Ohio Supercomputer Center Tutorial

This tutorial is intended for users who have access to the Ohio Supercomputer Center (OSC) for research purposes but who are not familiar with conducting research in a supercomputing environment. It gives an overview of the resources available from OSC and the structure of the OSC computing environment, methods for connecting to OSC, job submission, software installation, and help desk requests.

An Overview of OSC

The term “supercomputer” is somewhat vague, but what it typically means in today’s context is actually a supercomputing cluster, or a large collection of high-powered servers connected via a local network. Clusters allow users to run computationally intensive, parallelizable tasks in a single environment. To illustrate the concept, I have provided an image of one of OSC’s retired clusters, Oakley, from the OSC website.

2015_1222-cluster-graphic_oak_all
Source: https://www.osc.edu/sites/osc.edu/files/2015_1222-Cluster-Graphic_Oak_all.png

In a supercomputing center like OSC, many users share these resources at once, and resources (nodes, memory, and time) are allocated to users as users request them. You do this by submitting jobs (discussed later). When you submit a job, you request the resources you need. When those resources are available on the cluster you are using, your job will run.

Computing Clusters

OSC has 3 clusters: Owens, Ruby, and Pitzer. To decide which of these clusters best meets your needs, check the specifications of each from the OSC website. Depending on your research, you may want to think about the type of network connections used or how many GPU’s are available. You may also want to browse the software list to determine which clusters contain the software you need.

Note: While not all clusters have the same resources, user files are mirrored across all clusters. This means that, if you are using Owens and Owens is unavailable due to periodic system updates, you can use another cluster until Owens is available again.

Login Nodes and Compute Nodes

Most of the nodes in any OSC cluster are compute nodes, with a few login nodes. The difference between the two is mainly this:

  • Login nodes are used only for logging in and for very basic tasks, like moving or deleting files. There are only a few of them because the tasks performed on them are not intensive, so many users can share only a few nodes.
  • Compute nodes are used for intensive computational tasks. All of your work should be done on compute nodes, not on login nodes.

When you connect to OSC (no matter which method you use), you are connecting to a login node. The only way to access a compute node is by submitting a job. Any work you do on OSC must be done within a job – otherwise, you risk putting a heavy workload on the login nodes. If you do this, any script you run will be killed almost immediately, and you will receive an e-mail from the OSC administrators reminding you to never do that again.

File Systems

All OSC clusters have the same file systems, described below.
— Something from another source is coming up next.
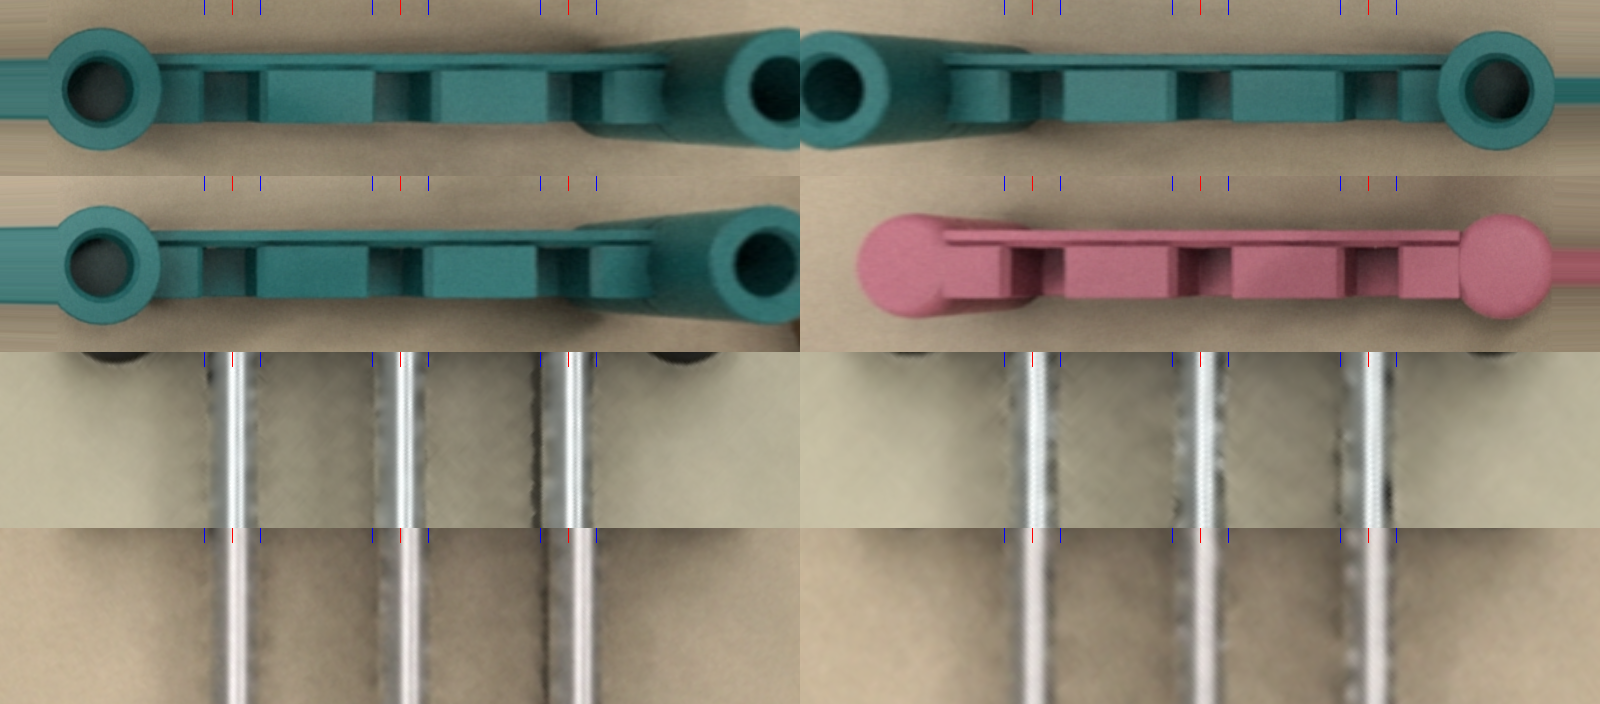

  • /fs/home is the file system you are directed to automatically when you log in, and it is organized by user ID. You can store data and output files there, but your collaborators won’t be able to access them.
  • /fs/project is a file system organized by research project ID. To get to your project folder, you will need to navigate to /fs/project/. Storing your files here makes them available to your collaborators.
  • /fs/scratch is a large file system for temporary storage and is available to everyone. Use it if you need to share files with someone who does not have access to your project folder or if your files are too large to fit in your project folder.

Connecting to OSC

Personally, I prefer to use the command line for most of the work I do, but many users like the look and feel of a GUI. If you prefer using a GUI, access OSC through the OnDemand Web Portal. If you prefer working from a command line, use PuTTY (for Windows users) or SSH (for Mac or Unix users).

Using the OnDemand Web Portal

OnDemand is a web-based service run by OSC administrators for accessing OSC using a GUI (No installation required). OSC has a tutorial for using OnDemand. Note that, instead of using CILogon, you will want to choose “Log in with your OSC account”. You will be asked to register your username and password the first time you log in.

Using PuTTY (Windows)

To connect using Windows, use PuTTY. If you haven’t used PuTTY before, just download it and it’s ready to use! Once you have PuTTY installed, configure PuTTY to connect to OSC as shown below (the example below is for the Owens cluster). Other than what is highlighted, no changes need to be made to the settings.

putty1

Note: I have saved this connection under the name “Owens” by entering “Owens” under Saved Sessions and clicking Save. If you do this, it saves all information for future logins. You can select Owens and click Load rather than entering everything again.

Using SSH (Mac / Unix)

From your terminal, simply use one of the following commands, depending on which cluster you wish to use.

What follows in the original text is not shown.